これは国の存続に関わる立派な国際問題だ。
つい最近オスガリアと戦争をしたばっかりなのに……。
その際、国民は傷つき疲弊して、カカオだってとても大変な思いをした。
しかも、前回のオスガリアとは違い、相手は力を持った正体が全くわからない未知数の種族だ。

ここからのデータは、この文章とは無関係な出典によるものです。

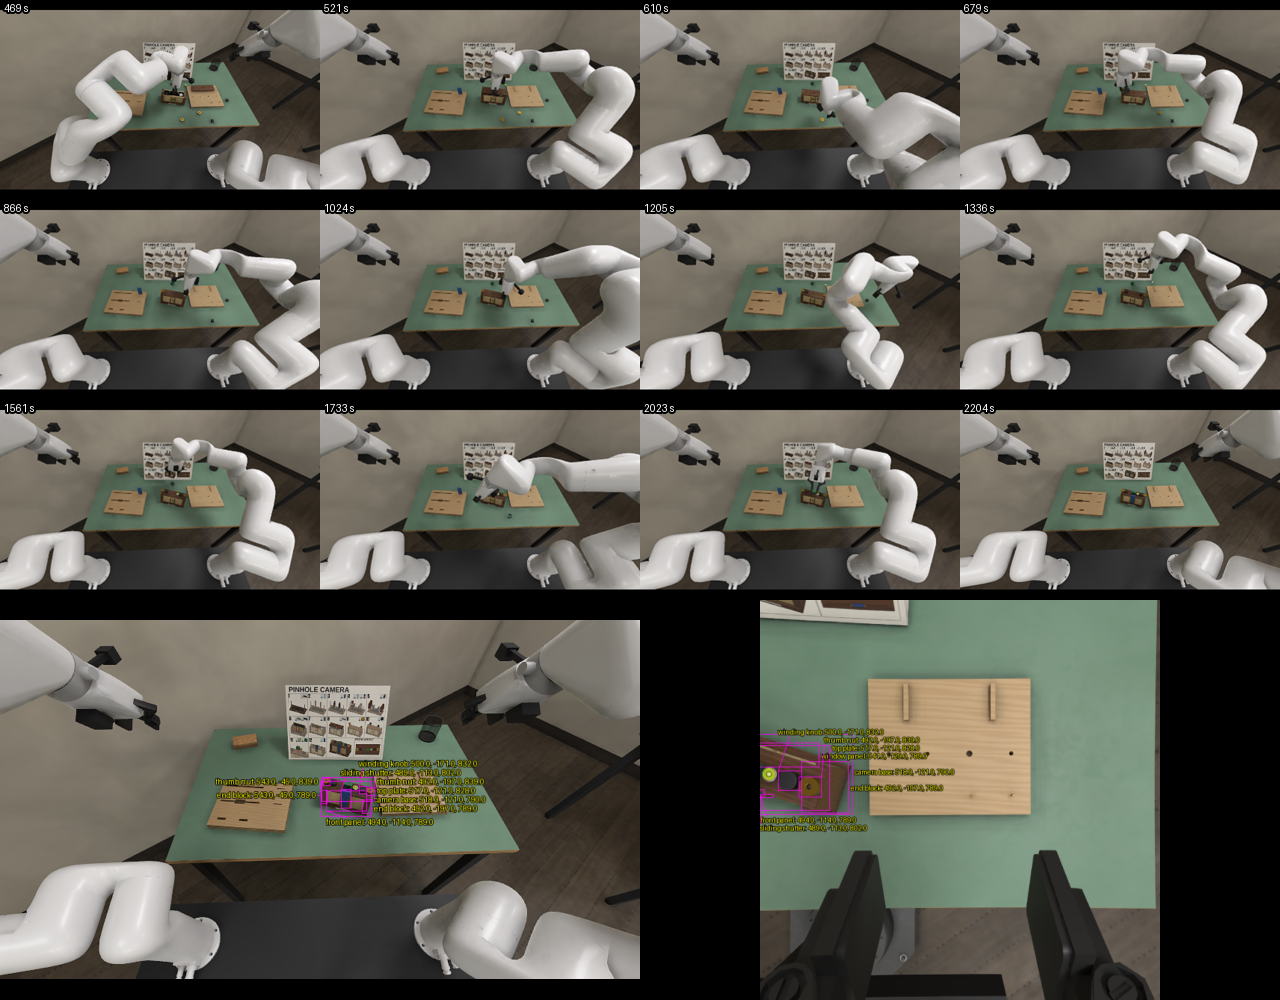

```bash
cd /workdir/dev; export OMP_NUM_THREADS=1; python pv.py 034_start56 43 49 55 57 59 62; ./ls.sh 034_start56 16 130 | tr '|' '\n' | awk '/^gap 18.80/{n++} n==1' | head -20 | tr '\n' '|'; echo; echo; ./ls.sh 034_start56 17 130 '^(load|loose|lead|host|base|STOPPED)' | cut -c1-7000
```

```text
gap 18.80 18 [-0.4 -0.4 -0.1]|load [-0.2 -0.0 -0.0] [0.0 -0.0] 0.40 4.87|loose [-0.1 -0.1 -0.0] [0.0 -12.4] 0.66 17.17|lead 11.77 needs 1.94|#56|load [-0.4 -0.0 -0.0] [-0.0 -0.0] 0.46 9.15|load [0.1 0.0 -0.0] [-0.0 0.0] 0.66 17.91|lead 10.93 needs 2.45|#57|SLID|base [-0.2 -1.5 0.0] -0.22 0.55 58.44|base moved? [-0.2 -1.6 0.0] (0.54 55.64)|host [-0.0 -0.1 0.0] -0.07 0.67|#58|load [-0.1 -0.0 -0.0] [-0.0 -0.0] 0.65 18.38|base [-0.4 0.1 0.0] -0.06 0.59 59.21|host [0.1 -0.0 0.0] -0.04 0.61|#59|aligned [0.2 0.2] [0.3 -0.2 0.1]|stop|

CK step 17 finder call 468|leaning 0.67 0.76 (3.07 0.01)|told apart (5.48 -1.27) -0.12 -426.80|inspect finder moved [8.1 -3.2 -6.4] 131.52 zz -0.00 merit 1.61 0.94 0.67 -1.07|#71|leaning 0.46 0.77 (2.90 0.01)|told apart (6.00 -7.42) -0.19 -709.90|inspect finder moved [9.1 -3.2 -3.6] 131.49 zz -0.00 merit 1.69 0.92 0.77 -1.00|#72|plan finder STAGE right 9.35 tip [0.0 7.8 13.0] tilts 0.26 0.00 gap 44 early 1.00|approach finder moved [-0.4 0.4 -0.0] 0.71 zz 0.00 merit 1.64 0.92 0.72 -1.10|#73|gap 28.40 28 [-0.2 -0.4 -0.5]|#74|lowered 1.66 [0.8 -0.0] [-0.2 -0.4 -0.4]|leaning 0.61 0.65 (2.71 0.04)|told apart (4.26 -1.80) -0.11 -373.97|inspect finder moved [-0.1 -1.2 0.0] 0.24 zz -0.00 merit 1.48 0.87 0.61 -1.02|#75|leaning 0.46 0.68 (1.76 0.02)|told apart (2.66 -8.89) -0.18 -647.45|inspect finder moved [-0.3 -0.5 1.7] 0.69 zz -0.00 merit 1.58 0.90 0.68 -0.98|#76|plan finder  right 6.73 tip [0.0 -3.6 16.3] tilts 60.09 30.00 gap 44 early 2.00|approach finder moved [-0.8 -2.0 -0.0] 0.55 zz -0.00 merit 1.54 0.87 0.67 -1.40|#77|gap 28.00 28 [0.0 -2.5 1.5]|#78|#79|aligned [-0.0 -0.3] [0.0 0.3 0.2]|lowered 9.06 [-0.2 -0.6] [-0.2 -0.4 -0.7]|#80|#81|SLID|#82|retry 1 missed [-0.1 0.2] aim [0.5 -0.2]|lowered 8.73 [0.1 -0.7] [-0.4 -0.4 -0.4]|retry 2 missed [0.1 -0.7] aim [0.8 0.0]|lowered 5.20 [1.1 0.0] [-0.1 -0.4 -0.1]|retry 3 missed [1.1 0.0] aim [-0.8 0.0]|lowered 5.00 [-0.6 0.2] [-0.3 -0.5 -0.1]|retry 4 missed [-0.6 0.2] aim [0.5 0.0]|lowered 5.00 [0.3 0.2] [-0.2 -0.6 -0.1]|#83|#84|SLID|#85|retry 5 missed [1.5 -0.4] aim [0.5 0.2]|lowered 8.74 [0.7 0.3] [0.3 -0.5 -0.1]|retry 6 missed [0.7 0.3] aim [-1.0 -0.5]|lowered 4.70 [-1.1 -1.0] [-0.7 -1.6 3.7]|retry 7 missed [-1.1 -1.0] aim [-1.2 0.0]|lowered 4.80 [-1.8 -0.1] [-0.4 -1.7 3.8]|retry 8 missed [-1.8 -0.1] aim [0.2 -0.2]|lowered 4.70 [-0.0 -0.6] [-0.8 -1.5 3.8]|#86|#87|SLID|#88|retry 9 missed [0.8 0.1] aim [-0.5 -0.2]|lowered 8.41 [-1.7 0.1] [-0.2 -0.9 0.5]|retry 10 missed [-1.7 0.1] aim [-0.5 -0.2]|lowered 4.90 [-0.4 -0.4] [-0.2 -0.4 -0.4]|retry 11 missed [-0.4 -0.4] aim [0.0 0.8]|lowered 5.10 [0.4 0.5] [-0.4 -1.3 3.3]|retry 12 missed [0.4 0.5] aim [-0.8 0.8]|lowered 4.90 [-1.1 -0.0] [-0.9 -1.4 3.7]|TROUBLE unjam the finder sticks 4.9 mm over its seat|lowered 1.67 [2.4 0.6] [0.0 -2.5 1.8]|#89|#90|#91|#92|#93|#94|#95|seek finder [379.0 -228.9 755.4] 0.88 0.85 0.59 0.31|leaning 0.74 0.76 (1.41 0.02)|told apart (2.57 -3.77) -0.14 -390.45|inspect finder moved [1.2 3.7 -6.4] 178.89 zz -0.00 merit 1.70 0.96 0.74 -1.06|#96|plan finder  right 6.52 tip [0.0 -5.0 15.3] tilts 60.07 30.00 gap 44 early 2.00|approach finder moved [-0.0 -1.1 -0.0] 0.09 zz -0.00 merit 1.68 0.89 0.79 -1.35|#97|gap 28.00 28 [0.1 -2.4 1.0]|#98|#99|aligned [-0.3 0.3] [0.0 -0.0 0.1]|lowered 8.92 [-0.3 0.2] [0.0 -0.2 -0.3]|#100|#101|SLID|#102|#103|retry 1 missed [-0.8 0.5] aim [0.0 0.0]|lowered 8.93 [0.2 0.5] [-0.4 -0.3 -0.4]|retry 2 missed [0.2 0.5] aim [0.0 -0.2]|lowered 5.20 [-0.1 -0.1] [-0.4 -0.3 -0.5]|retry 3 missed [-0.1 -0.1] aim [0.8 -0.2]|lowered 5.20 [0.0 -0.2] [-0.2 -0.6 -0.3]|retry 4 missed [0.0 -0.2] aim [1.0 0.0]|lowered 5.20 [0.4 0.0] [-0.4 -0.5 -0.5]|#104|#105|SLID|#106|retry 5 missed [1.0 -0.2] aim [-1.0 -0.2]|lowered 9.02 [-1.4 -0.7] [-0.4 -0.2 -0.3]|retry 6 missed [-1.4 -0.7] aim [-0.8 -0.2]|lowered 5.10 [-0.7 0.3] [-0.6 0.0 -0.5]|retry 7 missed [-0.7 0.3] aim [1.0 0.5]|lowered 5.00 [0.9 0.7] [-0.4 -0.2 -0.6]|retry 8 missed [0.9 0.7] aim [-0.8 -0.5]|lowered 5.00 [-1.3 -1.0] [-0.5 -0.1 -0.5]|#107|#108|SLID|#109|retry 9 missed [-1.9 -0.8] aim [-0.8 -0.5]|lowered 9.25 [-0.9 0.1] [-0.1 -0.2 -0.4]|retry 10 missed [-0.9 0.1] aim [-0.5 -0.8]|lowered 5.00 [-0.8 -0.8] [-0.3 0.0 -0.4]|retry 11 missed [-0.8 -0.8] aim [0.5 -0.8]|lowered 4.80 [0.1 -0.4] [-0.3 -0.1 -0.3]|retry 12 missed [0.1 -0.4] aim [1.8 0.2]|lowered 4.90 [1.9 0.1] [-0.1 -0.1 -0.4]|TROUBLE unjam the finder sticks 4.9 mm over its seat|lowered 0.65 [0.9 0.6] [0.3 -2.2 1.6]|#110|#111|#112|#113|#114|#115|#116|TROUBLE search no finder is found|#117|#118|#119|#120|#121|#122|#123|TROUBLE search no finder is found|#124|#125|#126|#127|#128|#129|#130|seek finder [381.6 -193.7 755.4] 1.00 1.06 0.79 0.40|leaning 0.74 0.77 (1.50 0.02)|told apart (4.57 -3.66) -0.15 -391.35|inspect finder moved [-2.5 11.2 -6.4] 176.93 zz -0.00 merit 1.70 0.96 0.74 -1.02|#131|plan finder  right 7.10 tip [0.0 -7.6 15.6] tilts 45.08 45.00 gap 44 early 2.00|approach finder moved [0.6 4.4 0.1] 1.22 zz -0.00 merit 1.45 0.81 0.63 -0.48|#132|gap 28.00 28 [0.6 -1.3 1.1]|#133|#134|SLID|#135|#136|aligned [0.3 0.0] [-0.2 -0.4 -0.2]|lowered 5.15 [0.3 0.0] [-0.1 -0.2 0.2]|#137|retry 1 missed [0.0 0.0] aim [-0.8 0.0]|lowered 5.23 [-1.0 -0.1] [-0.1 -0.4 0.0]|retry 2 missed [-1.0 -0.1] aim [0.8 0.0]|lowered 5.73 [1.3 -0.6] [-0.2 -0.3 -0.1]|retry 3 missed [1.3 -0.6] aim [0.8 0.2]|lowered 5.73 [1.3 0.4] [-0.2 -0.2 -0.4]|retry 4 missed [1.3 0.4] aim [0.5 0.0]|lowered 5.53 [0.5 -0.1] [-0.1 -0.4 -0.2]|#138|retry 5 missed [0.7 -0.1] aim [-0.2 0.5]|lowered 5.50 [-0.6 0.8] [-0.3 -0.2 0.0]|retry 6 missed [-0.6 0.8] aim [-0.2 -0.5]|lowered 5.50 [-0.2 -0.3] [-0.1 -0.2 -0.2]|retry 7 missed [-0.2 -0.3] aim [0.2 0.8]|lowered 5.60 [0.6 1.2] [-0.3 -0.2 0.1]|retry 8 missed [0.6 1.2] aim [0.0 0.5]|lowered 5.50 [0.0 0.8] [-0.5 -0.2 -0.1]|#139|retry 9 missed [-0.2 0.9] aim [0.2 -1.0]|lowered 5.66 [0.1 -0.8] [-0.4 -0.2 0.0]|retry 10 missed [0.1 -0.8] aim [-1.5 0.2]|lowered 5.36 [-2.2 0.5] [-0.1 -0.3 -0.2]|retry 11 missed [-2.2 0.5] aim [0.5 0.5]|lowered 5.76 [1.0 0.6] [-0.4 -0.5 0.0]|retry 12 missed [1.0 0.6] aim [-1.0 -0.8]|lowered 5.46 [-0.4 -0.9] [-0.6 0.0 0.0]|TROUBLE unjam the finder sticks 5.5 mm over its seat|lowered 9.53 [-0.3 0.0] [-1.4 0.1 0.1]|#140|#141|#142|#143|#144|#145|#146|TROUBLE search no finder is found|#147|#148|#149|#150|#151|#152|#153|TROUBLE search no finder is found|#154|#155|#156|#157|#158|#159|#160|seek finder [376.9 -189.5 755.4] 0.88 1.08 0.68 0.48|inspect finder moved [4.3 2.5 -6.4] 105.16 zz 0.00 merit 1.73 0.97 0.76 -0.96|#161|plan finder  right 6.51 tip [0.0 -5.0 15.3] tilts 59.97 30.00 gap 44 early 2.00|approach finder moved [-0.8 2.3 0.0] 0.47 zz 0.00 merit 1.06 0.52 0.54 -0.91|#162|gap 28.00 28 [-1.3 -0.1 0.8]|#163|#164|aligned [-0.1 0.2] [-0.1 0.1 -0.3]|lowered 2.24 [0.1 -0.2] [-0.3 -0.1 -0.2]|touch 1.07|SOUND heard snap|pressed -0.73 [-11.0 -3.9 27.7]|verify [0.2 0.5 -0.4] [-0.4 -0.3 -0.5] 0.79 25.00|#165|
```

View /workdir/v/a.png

もし、前と同じように戦争にでもなれば、ケガ人も被害も酷くなるのは目に見えている。
そんなことだけは、絶対に避けたかった。
カカオが、前回どれだけ苦しんだのか、あたしが一番よくわかっている。
もう、あんな思いはさせたくない。
「本当、なんで二つの事件が一気に重なっちゃったのかな……」
ため息ばかり、ついてしまう。
しかも、こんな国際的な事件ばっかりだなんて……。
これでは、いくら人手があっても足りない。
なんとか、糸口がわかれば少しは違うかもしれないのに……。
余分な情報が増えて、こんがらがっただけだ。
「──ねぇ」
「なぁに?」
先ほどから考え込んでいたのか、言葉を発していなかった紗桜が、彼女にしては珍しく、低く、低く、囁いた。
何かわかったの?
「その事件、実は──関係しているっていう発想はどうかしら」
えっ?
それって……。
「使い魔行方不明事件と、謎のルクティア人による襲撃事件、二つの事件が関連しているってこと?」
そんなはずはないと思いつつ、恐る恐る言葉にすれば、紗桜はこっくり頷く。
えええ?
まさか、そんな。
ウェズリア侵略ならまだしも、なんで使い魔を誘拐する必要があるわけ?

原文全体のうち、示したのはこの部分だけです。